CHARLOTTE CUSHMAN
SummerNITE
at the Theatre Building
From its opening scene–in which we see the most famous actress of the newly fledged American theater sitting in her dressing room, her memories flashing through her mind as she prepares to go onstage for what will be her last performance–Carol Wright Krause’s Charlotte Cushman places us in territory made familiar through countless Hollywood bios. When Charles Macready, the reigning king of the English stage, snubs our Yankee heroine in terms that insult both her gender and her nationality, we know that before the play is over he’ll get his comeuppance. When Cushman and Sallie Mercer, her devoted maidservant, debate the risks of touring in the south amid the pre-Civil War unrest of 1850, we’re certain that they will both return safe. And though we never see the face on that marble bust being chiseled throughout Cushman’s reminiscences, we know it’s Cushman’s, and that the sculptor will make a speech about how this stone will remain a lasting monument to its subject’s fame, etc. There’s even the obligatory parent-child confrontation in which the acclaimed artist defends the nobility of her profession to her stubborn mama–who naturally is moved to withdraw her disapproval and confess her secret pride in her daughter’s accomplishments.

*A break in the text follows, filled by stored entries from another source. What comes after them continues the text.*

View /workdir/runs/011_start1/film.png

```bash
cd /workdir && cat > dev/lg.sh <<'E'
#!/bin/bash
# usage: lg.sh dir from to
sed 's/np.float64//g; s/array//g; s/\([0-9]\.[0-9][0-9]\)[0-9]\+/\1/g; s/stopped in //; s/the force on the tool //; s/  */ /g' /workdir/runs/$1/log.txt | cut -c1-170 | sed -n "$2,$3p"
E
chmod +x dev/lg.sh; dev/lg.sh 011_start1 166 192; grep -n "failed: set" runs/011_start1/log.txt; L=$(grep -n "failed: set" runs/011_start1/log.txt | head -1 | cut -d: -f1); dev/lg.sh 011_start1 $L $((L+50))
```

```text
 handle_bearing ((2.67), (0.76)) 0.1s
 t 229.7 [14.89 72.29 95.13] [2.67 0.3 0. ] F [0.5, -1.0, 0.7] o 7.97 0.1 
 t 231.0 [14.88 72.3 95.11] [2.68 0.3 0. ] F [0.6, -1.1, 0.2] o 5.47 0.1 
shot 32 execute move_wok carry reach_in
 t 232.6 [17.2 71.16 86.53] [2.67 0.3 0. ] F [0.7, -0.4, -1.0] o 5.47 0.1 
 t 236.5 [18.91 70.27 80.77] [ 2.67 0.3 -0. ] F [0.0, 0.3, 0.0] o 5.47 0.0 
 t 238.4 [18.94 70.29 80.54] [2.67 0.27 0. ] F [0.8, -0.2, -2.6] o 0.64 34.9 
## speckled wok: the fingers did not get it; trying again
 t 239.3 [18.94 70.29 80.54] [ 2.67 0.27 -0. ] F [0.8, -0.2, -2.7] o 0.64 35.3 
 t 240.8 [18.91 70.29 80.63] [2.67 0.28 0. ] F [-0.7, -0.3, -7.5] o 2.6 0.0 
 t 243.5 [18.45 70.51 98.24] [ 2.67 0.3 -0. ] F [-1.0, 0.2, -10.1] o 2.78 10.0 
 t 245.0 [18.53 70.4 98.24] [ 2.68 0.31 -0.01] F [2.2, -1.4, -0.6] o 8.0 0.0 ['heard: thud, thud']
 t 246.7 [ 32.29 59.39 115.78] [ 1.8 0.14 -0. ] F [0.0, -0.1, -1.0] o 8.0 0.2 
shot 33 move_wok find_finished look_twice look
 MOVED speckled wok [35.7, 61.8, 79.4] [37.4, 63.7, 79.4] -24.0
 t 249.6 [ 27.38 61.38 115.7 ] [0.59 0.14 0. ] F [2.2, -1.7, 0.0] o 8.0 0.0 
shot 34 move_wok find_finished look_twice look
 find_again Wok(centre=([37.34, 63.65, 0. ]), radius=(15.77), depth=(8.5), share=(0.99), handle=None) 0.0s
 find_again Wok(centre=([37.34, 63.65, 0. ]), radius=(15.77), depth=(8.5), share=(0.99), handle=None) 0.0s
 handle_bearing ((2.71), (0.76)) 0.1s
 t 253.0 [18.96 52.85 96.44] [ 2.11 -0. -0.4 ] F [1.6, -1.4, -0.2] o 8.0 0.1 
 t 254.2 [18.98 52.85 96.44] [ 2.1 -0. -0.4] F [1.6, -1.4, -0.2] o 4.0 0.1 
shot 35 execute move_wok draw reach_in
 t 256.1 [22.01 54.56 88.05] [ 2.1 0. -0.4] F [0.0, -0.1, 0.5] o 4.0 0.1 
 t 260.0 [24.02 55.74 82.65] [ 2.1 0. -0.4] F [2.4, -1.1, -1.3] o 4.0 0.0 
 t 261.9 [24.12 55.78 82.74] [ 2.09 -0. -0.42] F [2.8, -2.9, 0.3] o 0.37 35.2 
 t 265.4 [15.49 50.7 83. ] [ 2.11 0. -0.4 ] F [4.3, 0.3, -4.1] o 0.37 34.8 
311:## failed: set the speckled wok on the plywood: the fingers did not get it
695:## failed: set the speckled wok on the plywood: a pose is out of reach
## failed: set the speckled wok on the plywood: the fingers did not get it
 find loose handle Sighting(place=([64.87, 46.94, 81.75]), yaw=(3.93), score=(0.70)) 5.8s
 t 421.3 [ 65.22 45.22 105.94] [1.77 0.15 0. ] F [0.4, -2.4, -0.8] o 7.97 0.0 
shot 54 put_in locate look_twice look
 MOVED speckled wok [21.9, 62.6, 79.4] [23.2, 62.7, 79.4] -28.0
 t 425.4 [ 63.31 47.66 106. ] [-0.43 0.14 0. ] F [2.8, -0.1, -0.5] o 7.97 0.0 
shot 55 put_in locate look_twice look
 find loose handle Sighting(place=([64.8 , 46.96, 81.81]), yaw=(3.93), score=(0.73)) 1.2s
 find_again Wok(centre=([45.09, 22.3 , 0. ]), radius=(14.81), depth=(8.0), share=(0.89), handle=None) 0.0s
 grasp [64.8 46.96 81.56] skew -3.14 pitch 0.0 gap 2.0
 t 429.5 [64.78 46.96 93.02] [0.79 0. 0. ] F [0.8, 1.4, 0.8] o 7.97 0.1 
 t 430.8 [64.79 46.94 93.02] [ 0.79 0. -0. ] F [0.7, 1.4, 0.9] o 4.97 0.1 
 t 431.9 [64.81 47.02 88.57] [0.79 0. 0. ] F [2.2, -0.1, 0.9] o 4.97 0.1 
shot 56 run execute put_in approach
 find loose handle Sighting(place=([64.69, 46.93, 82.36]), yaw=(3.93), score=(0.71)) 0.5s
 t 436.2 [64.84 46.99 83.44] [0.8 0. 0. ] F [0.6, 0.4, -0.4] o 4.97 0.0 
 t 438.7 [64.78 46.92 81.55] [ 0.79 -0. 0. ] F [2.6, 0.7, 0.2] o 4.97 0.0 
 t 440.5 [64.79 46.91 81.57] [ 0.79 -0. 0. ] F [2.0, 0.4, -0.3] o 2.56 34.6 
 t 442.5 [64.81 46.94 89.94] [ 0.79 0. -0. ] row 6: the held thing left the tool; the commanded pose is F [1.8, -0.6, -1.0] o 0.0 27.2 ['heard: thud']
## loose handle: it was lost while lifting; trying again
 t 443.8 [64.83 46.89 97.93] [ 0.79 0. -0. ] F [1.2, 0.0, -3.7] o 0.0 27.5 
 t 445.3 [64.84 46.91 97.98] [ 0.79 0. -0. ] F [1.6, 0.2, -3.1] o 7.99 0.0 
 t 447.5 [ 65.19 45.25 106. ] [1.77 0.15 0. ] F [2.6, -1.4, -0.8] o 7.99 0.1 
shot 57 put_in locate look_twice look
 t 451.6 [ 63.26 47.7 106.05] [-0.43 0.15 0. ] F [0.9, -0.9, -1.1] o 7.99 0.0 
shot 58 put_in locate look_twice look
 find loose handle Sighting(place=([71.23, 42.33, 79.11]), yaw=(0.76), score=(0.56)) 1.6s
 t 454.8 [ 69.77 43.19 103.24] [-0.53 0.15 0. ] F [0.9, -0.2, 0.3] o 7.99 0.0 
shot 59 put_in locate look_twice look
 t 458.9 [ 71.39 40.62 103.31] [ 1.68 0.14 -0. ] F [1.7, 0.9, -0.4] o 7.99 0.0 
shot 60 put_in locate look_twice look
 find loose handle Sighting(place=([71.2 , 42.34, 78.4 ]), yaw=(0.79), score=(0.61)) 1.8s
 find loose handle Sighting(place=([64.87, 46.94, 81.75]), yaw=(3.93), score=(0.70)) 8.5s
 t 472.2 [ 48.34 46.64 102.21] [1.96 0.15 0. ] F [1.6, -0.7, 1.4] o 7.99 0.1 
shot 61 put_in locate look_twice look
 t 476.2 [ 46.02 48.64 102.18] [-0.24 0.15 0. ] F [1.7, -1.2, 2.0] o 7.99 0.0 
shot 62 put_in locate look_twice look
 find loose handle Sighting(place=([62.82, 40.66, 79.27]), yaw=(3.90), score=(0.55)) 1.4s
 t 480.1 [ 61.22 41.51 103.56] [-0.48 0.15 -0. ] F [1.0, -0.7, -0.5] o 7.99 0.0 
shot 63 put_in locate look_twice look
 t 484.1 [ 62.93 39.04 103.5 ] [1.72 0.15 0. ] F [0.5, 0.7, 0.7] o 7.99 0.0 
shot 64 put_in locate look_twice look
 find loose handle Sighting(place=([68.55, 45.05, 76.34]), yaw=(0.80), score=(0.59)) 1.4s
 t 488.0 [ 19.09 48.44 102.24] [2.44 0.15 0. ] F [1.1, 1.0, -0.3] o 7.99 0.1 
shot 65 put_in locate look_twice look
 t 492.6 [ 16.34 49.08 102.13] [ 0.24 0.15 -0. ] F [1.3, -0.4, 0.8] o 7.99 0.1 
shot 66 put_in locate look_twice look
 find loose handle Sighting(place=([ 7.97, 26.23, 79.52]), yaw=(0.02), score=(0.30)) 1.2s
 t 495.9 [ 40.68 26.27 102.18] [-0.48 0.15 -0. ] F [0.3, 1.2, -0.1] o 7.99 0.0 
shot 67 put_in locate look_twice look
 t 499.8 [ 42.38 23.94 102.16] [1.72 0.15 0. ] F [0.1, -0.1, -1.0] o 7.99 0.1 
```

Krause may be forgiven the liberties she takes with history. By all accounts Cushman was an extraordinary woman whose life and times might well supply material for a score of plays: born in 1816 to a poor New England family, Cushman succeeded in forging a career as a serious actress at a time when women on the stage were expected to be more decorative than dramatic. Playing classical parts like Lady Macbeth as well as popular ones like Meg Merrilies, the gypsy woman in Guy Mannering, and even essaying trouser roles, Cushman became the toast of two continents, the first American actress to achieve international stardom. She also enjoyed several lesbian love affairs, many of them with women as renowned as she. Eventually she died of breast cancer, in 1876, but our last vision of her is of a brave professional refusing postoperative painkillers and taking the stage to play a death scene before an adoring audience.
This play is not so much a challenge to the acting skills of its cast–a mix of Equity professionals and MFA candidates from Northern Illinois University–as to their stamina. Kristine Holtvedt’s brisk direction holds Cushman’s story, from womb to tomb, to just under two and a half hours. The nine ensemble members play 24 characters with varying degrees of success–Isadore Geller’s Abraham Lincoln has an accent disturbingly close to Elvis Presley’s, but Gene Terruso and Robert C. Torri have some fine moments as Cushman’s “good” and “bad” mentors respectively. As Sallie, Kava Stewartson goes well beyond facile, saintly ethnic-sidekick stereotypes to create a character so individualized and whole that my companion asked when we would see a play about her
If Charlotte Cushman had not existed some 1993 playwright would surely have had to make her up. But she did exist, and apparently with an independence admirable in a woman of any time or culture. Superficial as Krause’s play may be, it does provide a long-overdue introduction to an American figure about whom we should certainly know more.
SONGS OF LOVE AND REMEMBRANCE
at the Theatre Building
Songs of Love and Remembrance is “dedicated to those who have died of AIDS and their loved ones who survived them.” Claiming his goal was “a song cycle that spoke to the audience about emotions common to us all,” composer Ronald Hirsch has set to music several poems on the themes of love, yearning, passion, and loss written by such diverse authors as Walt Whitman, Joyce Carol Oates, Rumi, and himself. The sometimes startling intervals and nonrepetitive melodic lines may sound strange at first to ears more accustomed to traditional opera, but Hirsch’s music contains many superb passages, complete with the hesitations suggestive of romantic uncertainty and the trills representing the triumph of renewed life.
Tenor Thomas L. Potter, playing a sky-eyed lover, has a fine vocal technique, as does mezzo-soprano Janet Aman Burton (who is not afraid to bend a glissando to better reflect the cynicism of her character). But it is baritone Dan Turek who displays not only technical competence but an expressive range and sensitivity of phrasing that reveal the poetry in both the music and the words–in particular on the exquisitely sensual “Lovedream.”